Fish-like sensors mimics lateral line

A PRESSURE sensor that mimics the way a fish's lateral line works could help submersible craft navigate.

The technology could improve underwater robots' ability to detect hazards, such as deep sea vents and shipwrecks, when the water is too murky for a camera to work effectively, or the object is too close for sonar, says Douglas Jones at the University of Illinois at Urbana-Champaign.

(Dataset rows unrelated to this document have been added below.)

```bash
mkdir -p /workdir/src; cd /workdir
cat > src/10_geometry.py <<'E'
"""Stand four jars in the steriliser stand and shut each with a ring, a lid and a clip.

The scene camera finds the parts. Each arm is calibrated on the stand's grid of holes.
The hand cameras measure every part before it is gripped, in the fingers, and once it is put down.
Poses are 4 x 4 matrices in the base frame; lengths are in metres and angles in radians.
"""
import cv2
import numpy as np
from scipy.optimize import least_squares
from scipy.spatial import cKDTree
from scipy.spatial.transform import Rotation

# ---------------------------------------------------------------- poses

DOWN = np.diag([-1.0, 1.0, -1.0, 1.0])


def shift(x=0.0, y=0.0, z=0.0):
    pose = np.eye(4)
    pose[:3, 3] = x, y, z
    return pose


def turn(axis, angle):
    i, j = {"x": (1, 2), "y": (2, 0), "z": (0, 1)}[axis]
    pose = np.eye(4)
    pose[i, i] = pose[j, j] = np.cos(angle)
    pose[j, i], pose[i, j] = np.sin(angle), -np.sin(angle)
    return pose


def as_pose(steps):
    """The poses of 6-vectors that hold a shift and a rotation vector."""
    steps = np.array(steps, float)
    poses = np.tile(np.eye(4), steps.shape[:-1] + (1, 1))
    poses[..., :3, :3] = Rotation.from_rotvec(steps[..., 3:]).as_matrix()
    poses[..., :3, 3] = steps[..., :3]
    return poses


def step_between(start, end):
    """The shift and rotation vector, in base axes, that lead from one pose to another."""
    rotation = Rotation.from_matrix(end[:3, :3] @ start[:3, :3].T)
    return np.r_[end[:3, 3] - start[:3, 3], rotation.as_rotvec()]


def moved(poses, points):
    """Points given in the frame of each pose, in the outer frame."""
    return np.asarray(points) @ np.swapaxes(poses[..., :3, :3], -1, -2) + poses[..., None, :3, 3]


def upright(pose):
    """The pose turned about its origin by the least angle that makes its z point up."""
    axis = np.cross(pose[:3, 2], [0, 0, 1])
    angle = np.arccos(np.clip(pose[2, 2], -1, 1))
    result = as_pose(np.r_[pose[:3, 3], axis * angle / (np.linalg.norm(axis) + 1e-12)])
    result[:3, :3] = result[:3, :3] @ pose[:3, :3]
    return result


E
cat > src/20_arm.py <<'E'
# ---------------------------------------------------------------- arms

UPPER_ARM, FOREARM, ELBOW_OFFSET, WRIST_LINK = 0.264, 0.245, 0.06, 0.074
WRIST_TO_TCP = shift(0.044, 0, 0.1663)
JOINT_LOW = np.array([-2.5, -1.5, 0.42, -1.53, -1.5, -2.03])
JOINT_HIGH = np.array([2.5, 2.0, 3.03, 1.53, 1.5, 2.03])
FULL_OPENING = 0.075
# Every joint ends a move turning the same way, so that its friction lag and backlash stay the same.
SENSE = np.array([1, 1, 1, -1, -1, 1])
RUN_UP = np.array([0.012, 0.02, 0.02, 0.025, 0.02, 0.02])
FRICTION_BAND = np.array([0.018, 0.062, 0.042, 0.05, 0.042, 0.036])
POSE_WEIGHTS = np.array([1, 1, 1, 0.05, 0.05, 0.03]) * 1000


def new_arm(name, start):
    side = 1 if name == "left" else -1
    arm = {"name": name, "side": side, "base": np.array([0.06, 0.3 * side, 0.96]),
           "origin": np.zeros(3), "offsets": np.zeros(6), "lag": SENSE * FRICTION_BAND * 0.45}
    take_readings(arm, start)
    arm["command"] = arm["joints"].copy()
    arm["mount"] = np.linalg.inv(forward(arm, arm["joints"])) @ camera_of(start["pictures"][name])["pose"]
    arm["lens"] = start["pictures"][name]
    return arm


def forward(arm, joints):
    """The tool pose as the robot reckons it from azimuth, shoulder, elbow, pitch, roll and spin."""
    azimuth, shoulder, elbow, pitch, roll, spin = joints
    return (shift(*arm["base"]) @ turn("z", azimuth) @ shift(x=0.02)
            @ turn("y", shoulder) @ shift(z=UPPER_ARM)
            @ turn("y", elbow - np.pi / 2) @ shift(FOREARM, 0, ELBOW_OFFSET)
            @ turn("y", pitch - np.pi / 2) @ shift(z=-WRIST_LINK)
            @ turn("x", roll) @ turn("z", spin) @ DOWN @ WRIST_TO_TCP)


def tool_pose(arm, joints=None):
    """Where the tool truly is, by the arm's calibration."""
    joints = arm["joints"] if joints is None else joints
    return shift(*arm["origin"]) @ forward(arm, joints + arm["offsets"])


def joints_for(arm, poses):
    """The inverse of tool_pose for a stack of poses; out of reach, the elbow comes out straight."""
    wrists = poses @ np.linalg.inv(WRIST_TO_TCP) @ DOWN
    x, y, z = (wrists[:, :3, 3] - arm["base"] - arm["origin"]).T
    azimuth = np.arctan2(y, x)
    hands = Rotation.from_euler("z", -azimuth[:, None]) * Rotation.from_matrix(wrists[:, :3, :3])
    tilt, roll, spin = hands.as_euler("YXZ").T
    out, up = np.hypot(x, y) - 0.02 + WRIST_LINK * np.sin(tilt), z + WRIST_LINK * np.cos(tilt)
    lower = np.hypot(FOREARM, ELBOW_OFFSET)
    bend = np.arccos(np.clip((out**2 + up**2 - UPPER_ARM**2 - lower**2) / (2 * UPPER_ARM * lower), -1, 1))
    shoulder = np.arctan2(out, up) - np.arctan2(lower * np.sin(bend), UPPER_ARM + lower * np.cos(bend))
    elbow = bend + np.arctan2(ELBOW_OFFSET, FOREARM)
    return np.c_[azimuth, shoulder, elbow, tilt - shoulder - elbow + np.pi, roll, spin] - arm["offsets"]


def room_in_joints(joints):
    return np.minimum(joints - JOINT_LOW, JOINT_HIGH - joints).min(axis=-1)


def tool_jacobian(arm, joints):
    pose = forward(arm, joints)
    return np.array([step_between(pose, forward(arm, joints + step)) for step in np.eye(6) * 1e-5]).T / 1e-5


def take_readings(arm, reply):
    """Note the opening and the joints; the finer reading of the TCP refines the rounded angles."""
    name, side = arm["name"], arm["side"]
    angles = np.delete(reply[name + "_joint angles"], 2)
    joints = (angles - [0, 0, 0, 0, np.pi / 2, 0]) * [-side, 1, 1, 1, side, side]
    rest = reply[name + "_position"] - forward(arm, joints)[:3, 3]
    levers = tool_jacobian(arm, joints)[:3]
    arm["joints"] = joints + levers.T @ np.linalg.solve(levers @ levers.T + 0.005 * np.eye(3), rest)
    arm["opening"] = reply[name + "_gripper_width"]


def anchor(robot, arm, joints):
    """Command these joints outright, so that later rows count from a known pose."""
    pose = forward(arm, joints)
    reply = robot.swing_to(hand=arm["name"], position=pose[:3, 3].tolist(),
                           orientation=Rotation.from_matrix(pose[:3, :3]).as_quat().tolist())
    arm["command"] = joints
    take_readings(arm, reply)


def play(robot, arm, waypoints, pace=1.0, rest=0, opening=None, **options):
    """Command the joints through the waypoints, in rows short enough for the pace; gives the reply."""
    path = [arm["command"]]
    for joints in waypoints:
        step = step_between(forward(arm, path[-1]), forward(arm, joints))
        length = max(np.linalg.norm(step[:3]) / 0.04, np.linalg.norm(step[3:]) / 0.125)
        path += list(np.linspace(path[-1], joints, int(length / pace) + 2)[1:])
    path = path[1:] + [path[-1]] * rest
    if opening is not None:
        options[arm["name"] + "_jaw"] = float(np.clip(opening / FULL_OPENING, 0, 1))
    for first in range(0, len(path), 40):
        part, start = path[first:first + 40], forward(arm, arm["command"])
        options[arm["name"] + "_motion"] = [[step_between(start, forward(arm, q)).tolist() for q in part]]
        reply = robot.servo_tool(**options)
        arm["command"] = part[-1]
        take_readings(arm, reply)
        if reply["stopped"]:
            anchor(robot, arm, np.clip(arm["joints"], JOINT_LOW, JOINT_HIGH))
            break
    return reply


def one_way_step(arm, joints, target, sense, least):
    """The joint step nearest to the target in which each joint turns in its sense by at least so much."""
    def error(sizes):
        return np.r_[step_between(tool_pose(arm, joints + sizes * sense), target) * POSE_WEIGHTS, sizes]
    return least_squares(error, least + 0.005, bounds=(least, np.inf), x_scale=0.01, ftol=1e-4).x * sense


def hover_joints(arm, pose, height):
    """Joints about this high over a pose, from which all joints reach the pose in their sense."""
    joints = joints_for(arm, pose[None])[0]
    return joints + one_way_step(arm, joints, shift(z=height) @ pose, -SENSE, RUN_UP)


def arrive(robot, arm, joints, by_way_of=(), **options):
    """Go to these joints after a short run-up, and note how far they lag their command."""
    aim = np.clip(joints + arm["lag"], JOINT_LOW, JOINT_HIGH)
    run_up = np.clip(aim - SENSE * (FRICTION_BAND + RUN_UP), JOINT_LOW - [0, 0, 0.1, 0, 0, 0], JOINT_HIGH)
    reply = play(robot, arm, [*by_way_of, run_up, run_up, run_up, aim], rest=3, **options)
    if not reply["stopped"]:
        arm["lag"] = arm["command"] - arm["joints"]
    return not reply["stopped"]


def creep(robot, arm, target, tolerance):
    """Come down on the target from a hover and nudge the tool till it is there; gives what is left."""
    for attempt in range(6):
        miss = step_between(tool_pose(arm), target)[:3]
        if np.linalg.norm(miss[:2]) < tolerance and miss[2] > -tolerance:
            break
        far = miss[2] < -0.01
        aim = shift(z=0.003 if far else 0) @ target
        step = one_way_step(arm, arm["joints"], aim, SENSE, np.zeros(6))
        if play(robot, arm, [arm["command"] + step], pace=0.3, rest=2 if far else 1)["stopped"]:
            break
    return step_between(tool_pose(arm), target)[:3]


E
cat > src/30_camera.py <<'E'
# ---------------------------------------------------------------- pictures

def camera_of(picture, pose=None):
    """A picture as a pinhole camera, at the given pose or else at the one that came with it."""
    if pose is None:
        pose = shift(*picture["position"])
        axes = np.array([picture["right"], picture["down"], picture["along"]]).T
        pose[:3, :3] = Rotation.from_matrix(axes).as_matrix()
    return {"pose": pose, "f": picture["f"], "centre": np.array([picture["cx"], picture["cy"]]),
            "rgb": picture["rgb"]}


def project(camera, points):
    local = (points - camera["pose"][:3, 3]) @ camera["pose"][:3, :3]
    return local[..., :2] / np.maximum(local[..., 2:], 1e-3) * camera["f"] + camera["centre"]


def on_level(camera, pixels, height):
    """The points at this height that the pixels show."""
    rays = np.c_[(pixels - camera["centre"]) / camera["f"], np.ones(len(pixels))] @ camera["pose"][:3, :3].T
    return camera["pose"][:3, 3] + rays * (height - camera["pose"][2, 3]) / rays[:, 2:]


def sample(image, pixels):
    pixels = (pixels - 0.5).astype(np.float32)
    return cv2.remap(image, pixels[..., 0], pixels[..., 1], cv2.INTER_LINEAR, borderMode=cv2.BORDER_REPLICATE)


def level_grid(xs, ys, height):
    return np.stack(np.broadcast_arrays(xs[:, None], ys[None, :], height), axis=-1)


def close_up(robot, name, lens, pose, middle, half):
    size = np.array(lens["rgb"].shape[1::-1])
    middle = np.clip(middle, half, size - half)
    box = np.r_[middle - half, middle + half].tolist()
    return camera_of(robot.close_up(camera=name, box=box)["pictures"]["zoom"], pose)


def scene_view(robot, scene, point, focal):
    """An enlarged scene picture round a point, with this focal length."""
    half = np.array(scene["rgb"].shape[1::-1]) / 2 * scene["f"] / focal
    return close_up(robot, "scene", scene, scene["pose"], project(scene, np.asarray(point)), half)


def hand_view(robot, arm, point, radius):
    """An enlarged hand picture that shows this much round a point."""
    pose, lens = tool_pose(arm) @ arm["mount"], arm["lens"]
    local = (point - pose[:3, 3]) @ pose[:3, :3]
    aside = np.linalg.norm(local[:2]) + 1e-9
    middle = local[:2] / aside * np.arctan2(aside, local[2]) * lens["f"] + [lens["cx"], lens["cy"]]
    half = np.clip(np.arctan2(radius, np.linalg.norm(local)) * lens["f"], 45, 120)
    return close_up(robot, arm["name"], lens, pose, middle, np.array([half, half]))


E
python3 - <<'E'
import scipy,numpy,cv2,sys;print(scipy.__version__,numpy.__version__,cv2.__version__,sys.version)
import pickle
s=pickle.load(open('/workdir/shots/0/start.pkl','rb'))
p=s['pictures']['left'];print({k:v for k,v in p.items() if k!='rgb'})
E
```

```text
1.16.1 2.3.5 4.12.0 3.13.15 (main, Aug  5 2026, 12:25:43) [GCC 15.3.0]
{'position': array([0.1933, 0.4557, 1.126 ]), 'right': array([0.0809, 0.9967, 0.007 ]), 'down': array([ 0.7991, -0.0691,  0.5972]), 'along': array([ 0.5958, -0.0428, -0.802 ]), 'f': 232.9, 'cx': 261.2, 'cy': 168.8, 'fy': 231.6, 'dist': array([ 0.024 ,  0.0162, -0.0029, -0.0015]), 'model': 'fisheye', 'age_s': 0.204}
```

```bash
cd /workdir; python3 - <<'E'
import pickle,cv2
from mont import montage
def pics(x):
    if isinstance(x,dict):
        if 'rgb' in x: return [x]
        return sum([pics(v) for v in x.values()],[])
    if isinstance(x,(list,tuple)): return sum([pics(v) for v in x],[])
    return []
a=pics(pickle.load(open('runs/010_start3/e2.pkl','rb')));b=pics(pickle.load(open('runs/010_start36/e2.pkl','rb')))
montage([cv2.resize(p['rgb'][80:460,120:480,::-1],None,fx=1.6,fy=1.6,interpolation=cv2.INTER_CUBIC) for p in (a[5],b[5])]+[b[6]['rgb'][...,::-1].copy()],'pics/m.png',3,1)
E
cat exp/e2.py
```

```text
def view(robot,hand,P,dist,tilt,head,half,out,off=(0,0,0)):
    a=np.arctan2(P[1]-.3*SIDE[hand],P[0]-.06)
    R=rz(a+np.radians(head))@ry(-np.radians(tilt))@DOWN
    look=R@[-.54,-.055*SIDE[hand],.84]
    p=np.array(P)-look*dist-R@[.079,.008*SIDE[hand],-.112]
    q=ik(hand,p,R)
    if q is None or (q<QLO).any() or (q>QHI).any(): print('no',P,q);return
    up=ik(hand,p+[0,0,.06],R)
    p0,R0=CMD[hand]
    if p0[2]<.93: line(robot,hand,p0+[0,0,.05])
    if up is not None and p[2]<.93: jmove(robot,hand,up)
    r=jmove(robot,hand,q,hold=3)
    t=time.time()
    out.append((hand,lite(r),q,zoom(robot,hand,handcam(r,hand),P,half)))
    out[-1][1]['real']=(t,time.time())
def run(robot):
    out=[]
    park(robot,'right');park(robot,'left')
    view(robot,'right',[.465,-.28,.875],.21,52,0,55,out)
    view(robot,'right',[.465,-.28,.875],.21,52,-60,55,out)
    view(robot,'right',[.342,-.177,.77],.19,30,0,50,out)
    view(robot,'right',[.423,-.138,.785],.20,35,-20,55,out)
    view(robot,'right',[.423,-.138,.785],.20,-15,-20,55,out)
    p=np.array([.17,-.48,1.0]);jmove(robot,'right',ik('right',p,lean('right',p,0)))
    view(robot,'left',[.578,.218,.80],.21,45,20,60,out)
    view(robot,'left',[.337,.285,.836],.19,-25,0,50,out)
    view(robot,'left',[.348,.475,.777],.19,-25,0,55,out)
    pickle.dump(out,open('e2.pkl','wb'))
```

The lateral line is a sense organ that runs along the sides of most fish and enables them to detect changes in water pressure. This allows fish to sense depth and the direction of the current, and also means they can swim in synchronised schools even in darkness.

The line is peppered with hair cells called neuromasts that fire in response to pressure waves. The pattern of signals generated along the line allows the fish to pick out the tiniest flick of a nearby tail.

Jones, alongside Chang Liu at Northwestern University in Evanston, Illinois, made an artificial neuromast by adding boron to a 500-micrometre-long silicon hair to create a stress-sensitive resistor. As the hair bends in response to water motion, its resistance changes, allowing the force of the water's movement to be calculated.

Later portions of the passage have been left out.